Doorways to Dreams, in Roxbury, Mass., has partnered with Sungard Data Systems Inc. of Wayne, Pa., to modify its OmniPlus platform for use in IDA programs to enable large-scale adoption of such accounts by banks. Financial institutions typically use OmniPlus to administer defined contribution programs.
Brian Stewart, a vice president of community development and a manager in the community and external affairs division at the thrift giant Washington Mutual Inc., which has about 1,000 IDAs, said the accounts can be an administrative burden.
“A lot is involved in implementing a new program, and depending on how large that is, the complexity may vary,” Mr. Stewart said. He said many areas of the company may have to be involved, including the CRA division, product development, marketing personnel, and the information and technology department, which may need to change pre-existing platforms to accommodate the special reports and statements required for the accounts.
Mr. Stewart said the Finance 101 component is equally important. Washington Mutual provides its employees the resources to teach financial literacy classes at partner organizations.
“If we can assist people with financial education, they become better-educated consumers, which will be helpful for all financial institutions,” he said. Those who graduate out of the program “may be coming to the financial institution for additional products and services,” he said.

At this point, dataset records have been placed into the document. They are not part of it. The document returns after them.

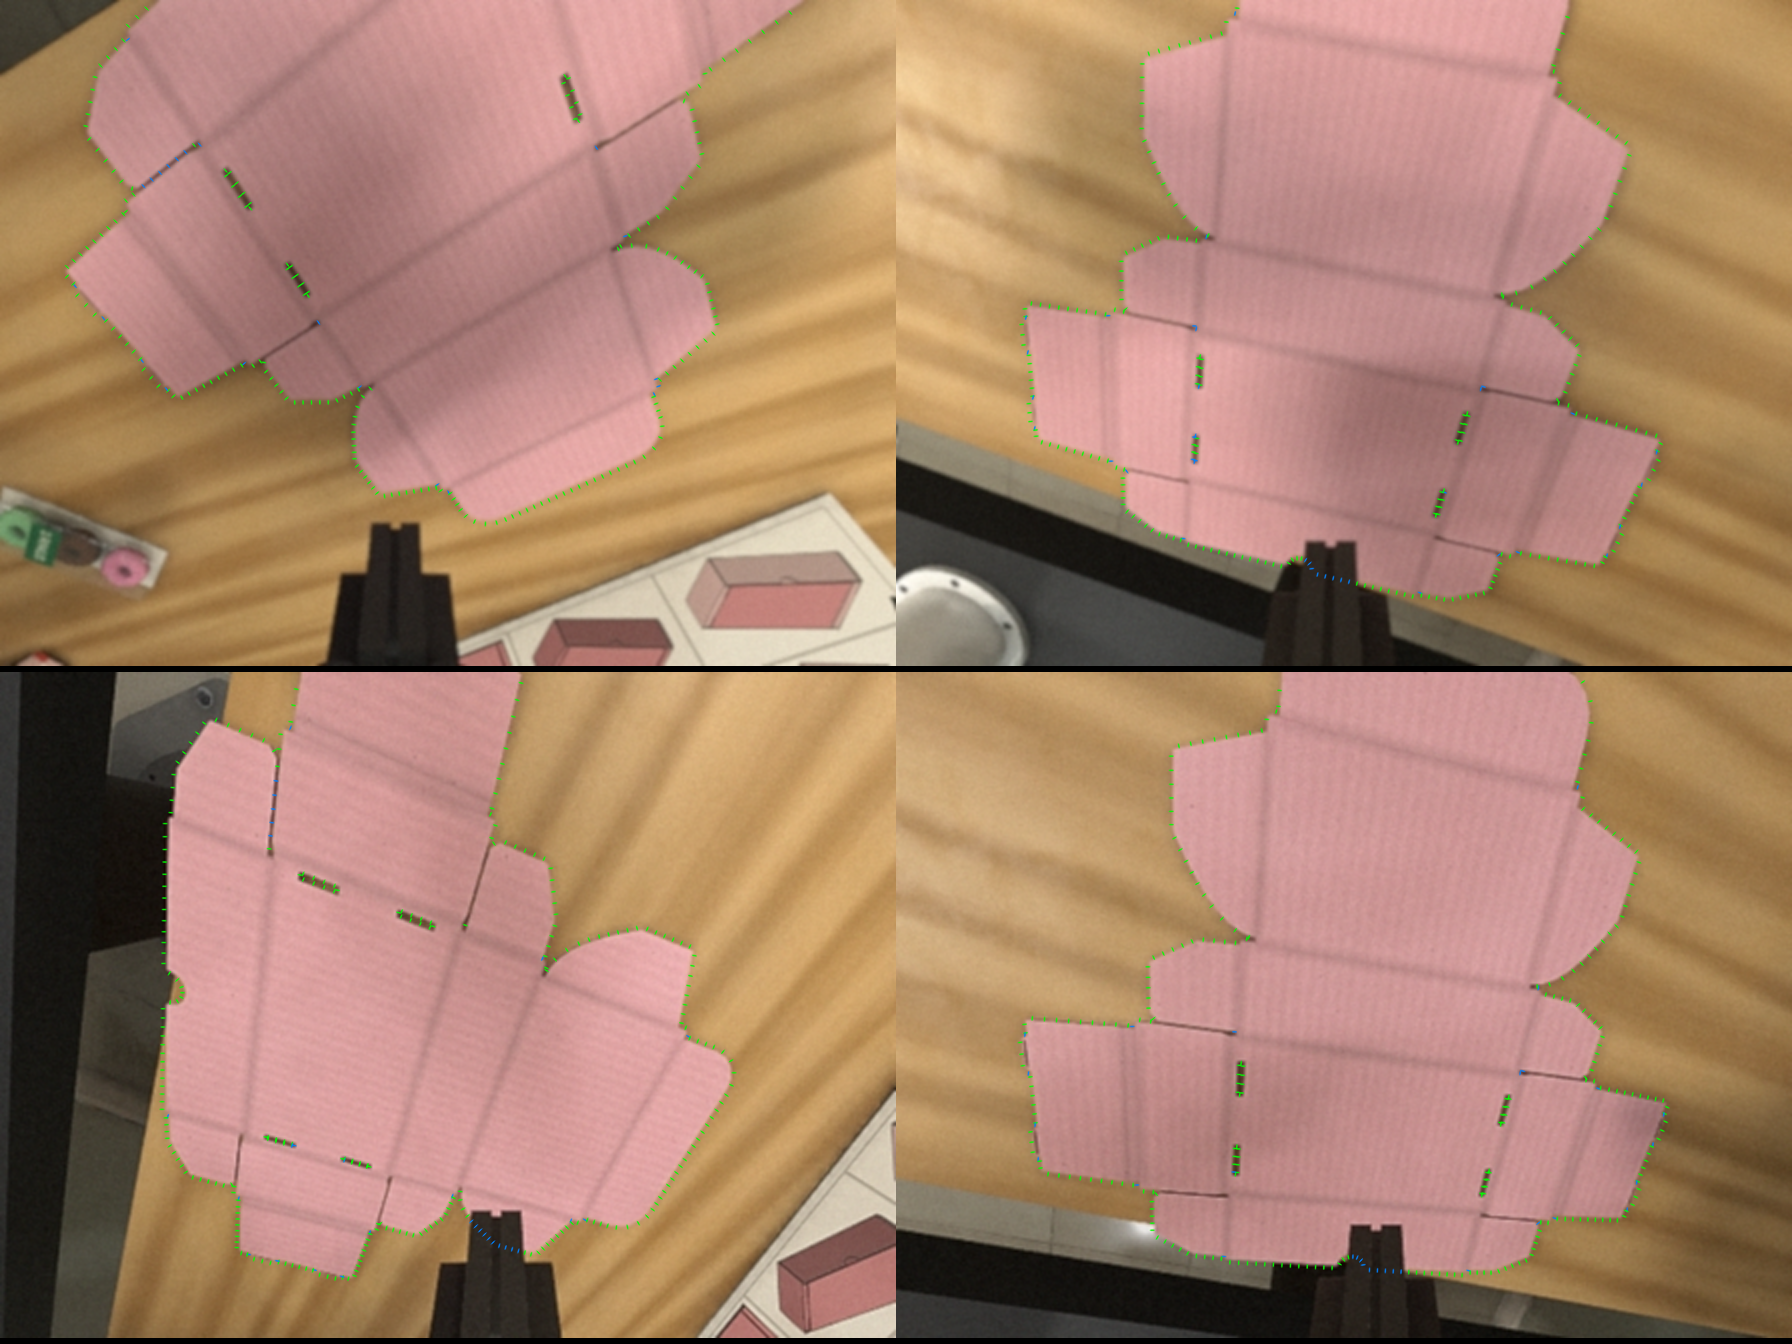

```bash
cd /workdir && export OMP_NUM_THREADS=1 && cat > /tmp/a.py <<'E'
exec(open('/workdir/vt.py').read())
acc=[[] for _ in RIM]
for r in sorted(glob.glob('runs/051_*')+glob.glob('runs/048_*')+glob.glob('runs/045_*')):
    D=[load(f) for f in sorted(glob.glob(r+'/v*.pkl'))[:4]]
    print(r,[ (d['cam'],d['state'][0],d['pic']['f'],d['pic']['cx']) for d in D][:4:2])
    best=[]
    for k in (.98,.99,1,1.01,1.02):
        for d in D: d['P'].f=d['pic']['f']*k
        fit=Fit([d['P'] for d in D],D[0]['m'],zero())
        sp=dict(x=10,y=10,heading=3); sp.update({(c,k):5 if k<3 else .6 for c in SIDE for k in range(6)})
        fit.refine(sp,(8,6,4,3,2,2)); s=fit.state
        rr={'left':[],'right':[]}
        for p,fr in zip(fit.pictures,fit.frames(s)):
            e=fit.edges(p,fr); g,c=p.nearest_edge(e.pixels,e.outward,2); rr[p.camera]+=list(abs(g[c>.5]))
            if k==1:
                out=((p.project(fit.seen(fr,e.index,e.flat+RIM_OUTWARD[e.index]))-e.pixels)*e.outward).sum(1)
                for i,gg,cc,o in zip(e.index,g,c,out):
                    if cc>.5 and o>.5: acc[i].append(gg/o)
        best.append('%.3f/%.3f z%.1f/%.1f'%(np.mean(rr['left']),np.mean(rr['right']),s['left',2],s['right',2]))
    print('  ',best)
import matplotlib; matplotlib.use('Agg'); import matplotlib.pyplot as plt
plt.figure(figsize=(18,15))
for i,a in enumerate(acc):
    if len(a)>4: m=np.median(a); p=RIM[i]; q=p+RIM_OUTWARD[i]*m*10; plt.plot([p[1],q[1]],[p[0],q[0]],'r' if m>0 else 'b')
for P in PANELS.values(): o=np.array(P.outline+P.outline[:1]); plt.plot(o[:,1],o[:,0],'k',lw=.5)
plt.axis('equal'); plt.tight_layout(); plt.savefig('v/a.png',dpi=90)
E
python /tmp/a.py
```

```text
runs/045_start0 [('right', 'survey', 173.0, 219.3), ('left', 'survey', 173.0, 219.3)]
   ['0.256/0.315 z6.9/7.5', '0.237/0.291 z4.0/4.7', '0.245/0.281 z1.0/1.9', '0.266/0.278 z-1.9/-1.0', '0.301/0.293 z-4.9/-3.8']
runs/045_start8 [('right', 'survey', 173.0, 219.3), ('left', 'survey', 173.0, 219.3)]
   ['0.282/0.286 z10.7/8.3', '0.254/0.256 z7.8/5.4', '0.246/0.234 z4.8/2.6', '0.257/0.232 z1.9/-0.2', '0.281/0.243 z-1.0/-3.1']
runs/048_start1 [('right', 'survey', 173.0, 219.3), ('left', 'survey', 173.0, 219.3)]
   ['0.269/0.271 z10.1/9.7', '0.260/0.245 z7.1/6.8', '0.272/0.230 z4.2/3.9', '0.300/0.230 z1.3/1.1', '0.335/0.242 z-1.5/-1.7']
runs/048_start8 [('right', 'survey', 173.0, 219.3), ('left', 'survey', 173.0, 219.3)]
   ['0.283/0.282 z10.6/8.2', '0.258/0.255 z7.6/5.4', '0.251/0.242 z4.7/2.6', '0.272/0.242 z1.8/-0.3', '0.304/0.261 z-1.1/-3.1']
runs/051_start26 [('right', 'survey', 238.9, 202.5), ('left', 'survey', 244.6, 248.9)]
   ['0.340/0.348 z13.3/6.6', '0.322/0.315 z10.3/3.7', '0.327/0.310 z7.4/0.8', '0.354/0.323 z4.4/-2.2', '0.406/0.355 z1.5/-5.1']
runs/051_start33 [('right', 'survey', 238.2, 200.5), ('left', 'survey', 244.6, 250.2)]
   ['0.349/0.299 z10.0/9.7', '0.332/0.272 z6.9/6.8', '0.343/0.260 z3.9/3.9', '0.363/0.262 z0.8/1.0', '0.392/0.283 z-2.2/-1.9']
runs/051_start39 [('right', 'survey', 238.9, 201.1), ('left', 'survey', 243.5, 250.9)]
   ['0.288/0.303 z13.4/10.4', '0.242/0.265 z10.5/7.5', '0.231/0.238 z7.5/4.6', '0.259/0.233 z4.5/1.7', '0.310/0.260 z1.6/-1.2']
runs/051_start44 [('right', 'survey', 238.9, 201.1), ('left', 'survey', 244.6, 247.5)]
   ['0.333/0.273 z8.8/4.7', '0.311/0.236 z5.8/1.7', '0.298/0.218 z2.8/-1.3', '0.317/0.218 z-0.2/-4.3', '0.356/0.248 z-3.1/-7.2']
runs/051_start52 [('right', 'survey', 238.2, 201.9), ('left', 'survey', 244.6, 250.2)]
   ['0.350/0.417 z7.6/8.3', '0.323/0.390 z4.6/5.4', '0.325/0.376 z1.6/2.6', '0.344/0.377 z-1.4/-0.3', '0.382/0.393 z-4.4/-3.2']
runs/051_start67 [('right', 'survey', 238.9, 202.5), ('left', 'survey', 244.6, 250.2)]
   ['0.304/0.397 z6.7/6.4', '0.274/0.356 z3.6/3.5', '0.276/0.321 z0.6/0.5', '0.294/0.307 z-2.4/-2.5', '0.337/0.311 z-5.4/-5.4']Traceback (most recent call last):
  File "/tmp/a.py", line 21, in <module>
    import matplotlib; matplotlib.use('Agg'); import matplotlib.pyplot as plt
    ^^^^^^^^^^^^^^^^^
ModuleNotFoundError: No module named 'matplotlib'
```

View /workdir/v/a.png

U.S. Bancorp’s Ms. Glover said that the largest hurdles are for the nonprofits that want to be part of an IDA program. “Our biggest challenge is helping the nonprofit getting into this … [realize] that it will take staffing and people to work with the clients,” Ms. Glover said. U.S. Bancorp, which has been most active with partner organizations in Missouri and Nebraska, often provides them with the curriculum that becomes the basis for their financial literacy programs, she said.
The stronger a bank’s relationship with its partner organizations, she said, the better its ability to create a long-term or cross-sell opportunity with an IDA customer.
Not all banks said their IDA programs were growing. JPMorgan Chase & Co. had one that began in 1999 as a Bank One project to help low- income women in the Chicago area. Forty-one people graduated from the program, said Calmetta Coleman, a spokeswoman for the New York banking company. It provided matching funds for each participant of up to $2,000, she said.
“They could use the money for what they wanted, but usually it was a long-term asset goal - for retirement, for a business, education, or a home,” Ms. Coleman said. Along the way, JPMorgan also offered credit and debt counseling through its nonprofit partners, she said. Lately the company has not received many requests for IDA programs, she said.
Banks whose IDA programs have grown, however, are committed to them. Citigroup’s Ms. Tower said, “While we knew this before, we have helped regulators and the government realize that low-income people can and do save.”
Wamu’s Mr. Stewart said an IDA program “gives us access to people who need banking products, and it is a method for increasing [customer] households. If we get them in and provide them good products and services, hopefully we develop a lifetime customer.”
Mr. Quittner, an American Banker reporter from 1995 to 1997, is a freelance writer in New York.